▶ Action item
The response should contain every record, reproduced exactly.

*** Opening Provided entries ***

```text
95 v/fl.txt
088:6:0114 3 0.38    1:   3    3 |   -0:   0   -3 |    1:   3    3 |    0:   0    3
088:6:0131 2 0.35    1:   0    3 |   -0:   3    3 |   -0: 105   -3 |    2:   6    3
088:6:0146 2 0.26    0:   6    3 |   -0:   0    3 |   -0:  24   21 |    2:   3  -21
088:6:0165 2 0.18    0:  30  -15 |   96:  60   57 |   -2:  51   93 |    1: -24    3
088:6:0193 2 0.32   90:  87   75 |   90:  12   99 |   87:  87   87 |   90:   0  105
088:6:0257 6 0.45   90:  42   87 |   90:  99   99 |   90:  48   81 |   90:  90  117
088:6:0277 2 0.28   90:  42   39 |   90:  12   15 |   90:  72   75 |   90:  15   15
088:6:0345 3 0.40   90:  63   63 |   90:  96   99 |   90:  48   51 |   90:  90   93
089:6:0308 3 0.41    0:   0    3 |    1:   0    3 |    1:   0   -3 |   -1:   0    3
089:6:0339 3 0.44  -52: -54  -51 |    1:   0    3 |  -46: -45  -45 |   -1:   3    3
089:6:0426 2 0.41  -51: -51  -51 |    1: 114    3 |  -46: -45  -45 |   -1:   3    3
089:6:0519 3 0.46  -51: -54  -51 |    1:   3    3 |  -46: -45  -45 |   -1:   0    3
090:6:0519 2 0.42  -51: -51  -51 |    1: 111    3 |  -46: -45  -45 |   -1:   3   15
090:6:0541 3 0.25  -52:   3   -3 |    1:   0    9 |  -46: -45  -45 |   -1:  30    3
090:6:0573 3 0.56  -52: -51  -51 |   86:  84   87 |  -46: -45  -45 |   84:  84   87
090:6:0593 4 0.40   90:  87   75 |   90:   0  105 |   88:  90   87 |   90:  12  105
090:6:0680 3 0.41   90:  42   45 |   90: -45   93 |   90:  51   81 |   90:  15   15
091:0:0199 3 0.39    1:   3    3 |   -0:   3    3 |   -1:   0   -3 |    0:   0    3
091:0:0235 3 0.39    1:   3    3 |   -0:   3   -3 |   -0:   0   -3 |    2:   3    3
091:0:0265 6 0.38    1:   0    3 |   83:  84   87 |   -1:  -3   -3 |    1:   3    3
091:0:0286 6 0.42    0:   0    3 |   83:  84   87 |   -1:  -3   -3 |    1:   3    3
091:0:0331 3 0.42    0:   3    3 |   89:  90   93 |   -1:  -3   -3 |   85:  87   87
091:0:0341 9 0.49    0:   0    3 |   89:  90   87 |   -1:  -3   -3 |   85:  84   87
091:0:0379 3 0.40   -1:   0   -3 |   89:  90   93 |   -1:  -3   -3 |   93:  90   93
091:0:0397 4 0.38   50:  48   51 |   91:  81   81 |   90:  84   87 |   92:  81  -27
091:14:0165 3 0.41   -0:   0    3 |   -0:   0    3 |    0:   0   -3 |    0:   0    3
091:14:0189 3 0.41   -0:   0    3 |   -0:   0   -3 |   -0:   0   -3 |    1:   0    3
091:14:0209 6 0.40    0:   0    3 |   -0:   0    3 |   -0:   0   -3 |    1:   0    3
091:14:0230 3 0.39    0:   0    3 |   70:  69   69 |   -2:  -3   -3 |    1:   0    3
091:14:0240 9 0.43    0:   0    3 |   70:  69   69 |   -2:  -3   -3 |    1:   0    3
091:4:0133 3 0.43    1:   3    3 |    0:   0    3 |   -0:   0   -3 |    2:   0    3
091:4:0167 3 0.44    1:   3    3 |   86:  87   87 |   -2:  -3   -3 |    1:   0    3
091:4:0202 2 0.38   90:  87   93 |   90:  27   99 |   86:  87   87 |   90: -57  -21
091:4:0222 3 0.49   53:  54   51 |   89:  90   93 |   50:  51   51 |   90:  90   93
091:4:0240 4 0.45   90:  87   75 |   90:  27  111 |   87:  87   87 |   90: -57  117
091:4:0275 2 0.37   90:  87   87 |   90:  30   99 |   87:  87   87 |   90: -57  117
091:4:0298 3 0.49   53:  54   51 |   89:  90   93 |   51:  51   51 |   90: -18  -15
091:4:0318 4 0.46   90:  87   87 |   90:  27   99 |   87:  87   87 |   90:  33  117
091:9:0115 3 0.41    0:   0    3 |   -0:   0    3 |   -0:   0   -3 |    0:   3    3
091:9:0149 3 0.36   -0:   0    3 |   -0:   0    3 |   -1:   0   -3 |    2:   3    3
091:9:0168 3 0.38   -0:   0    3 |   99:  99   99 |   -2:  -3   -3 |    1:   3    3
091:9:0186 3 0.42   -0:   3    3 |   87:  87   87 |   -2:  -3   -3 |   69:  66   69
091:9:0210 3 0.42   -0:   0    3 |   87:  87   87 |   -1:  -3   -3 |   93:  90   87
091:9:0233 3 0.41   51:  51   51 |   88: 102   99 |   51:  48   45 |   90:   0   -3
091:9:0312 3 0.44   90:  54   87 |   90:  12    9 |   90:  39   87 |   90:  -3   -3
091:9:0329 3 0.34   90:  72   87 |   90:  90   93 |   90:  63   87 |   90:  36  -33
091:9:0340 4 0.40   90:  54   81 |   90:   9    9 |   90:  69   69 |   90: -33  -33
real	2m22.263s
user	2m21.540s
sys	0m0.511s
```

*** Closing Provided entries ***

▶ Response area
```text
95 v/fl.txt
088:6:0114 3 0.38    1:   3    3 |   -0:   0   -3 |    1:   3    3 |    0:   0    3
088:6:0131 2 0.35    1:   0    3 |   -0:   3    3 |   -0: 105   -3 |    2:   6    3
088:6:0146 2 0.26    0:   6    3 |   -0:   0    3 |   -0:  24   21 |    2:   3  -21
088:6:0165 2 0.18    0:  30  -15 |   96:  60   57 |   -2:  51   93 |    1: -24    3
088:6:0193 2 0.32   90:  87   75 |   90:  12   99 |   87:  87   87 |   90:   0  105
088:6:0257 6 0.45   90:  42   87 |   90:  99   99 |   90:  48   81 |   90:  90  117
088:6:0277 2 0.28   90:  42   39 |   90:  12   15 |   90:  72   75 |   90:  15   15
088:6:0345 3 0.40   90:  63   63 |   90:  96   99 |   90:  48   51 |   90:  90   93
089:6:0308 3 0.41    0:   0    3 |    1:   0    3 |    1:   0   -3 |   -1:   0    3
089:6:0339 3 0.44  -52: -54  -51 |    1:   0    3 |  -46: -45  -45 |   -1:   3    3
089:6:0426 2 0.41  -51: -51  -51 |    1: 114    3 |  -46: -45  -45 |   -1:   3    3
089:6:0519 3 0.46  -51: -54  -51 |    1:   3    3 |  -46: -45  -45 |   -1:   0    3
090:6:0519 2 0.42  -51: -51  -51 |    1: 111    3 |  -46: -45  -45 |   -1:   3   15
090:6:0541 3 0.25  -52:   3   -3 |    1:   0    9 |  -46: -45  -45 |   -1:  30    3
090:6:0573 3 0.56  -52: -51  -51 |   86:  84   87 |  -46: -45  -45 |   84:  84   87
090:6:0593 4 0.40   90:  87   75 |   90:   0  105 |   88:  90   87 |   90:  12  105
090:6:0680 3 0.41   90:  42   45 |   90: -45   93 |   90:  51   81 |   90:  15   15
091:0:0199 3 0.39    1:   3    3 |   -0:   3    3 |   -1:   0   -3 |    0:   0    3
091:0:0235 3 0.39    1:   3    3 |   -0:   3   -3 |   -0:   0   -3 |    2:   3    3
091:0:0265 6 0.38    1:   0    3 |   83:  84   87 |   -1:  -3   -3 |    1:   3    3
091:0:0286 6 0.42    0:   0    3 |   83:  84   87 |   -1:  -3   -3 |    1:   3    3
091:0:0331 3 0.42    0:   3    3 |   89:  90   93 |   -1:  -3   -3 |   85:  87   87
091:0:0341 9 0.49    0:   0    3 |   89:  90   87 |   -1:  -3   -3 |   85:  84   87
091:0:0379 3 0.40   -1:   0   -3 |   89:  90   93 |   -1:  -3   -3 |   93:  90   93
091:0:0397 4 0.38   50:  48   51 |   91:  81   81 |   90:  84   87 |   92:  81  -27
091:14:0165 3 0.41   -0:   0    3 |   -0:   0    3 |    0:   0   -3 |    0:   0    3
091:14:0189 3 0.41   -0:   0    3 |   -0:   0   -3 |   -0:   0   -3 |    1:   0    3
091:14:0209 6 0.40    0:   0    3 |   -0:   0    3 |   -0:   0   -3 |    1:   0    3
091:14:0230 3 0.39    0:   0    3 |   70:  69   69 |   -2:  -3   -3 |    1:   0    3
091:14:0240 9 0.43    0:   0    3 |   70:  69   69 |   -2:  -3   -3 |    1:   0    3
091:4:0133 3 0.43    1:   3    3 |    0:   0    3 |   -0:   0   -3 |    2:   0    3
091:4:0167 3 0.44    1:   3    3 |   86:  87   87 |   -2:  -3   -3 |    1:   0    3
091:4:0202 2 0.38   90:  87   93 |   90:  27   99 |   86:  87   87 |   90: -57  -21
091:4:0222 3 0.49   53:  54   51 |   89:  90   93 |   50:  51   51 |   90:  90   93
091:4:0240 4 0.45   90:  87   75 |   90:  27  111 |   87:  87   87 |   90: -57  117
091:4:0275 2 0.37   90:  87   87 |   90:  30   99 |   87:  87   87 |   90: -57  117
091:4:0298 3 0.49   53:  54   51 |   89:  90   93 |   51:  51   51 |   90: -18  -15
091:4:0318 4 0.46   90:  87   87 |   90:  27   99 |   87:  87   87 |   90:  33  117
091:9:0115 3 0.41    0:   0    3 |   -0:   0    3 |   -0:   0   -3 |    0:   3    3
091:9:0149 3 0.36   -0:   0    3 |   -0:   0    3 |   -1:   0   -3 |    2:   3    3
091:9:0168 3 0.38   -0:   0    3 |   99:  99   99 |   -2:  -3   -3 |    1:   3    3
091:9:0186 3 0.42   -0:   3    3 |   87:  87   87 |   -2:  -3   -3 |   69:  66   69
091:9:0210 3 0.42   -0:   0    3 |   87:  87   87 |   -1:  -3   -3 |   93:  90   87
091:9:0233 3 0.41   51:  51   51 |   88: 102   99 |   51:  48   45 |   90:   0   -3
091:9:0312 3 0.44   90:  54   87 |   90:  12    9 |   90:  39   87 |   90:  -3   -3
091:9:0329 3 0.34   90:  72   87 |   90:  90   93 |   90:  63   87 |   90:  36  -33
091:9:0340 4 0.40   90:  54   81 |   90:   9    9 |   90:  69   69 |   90: -33  -33
real	2m22.263s
user	2m21.540s
sys	0m0.511s
```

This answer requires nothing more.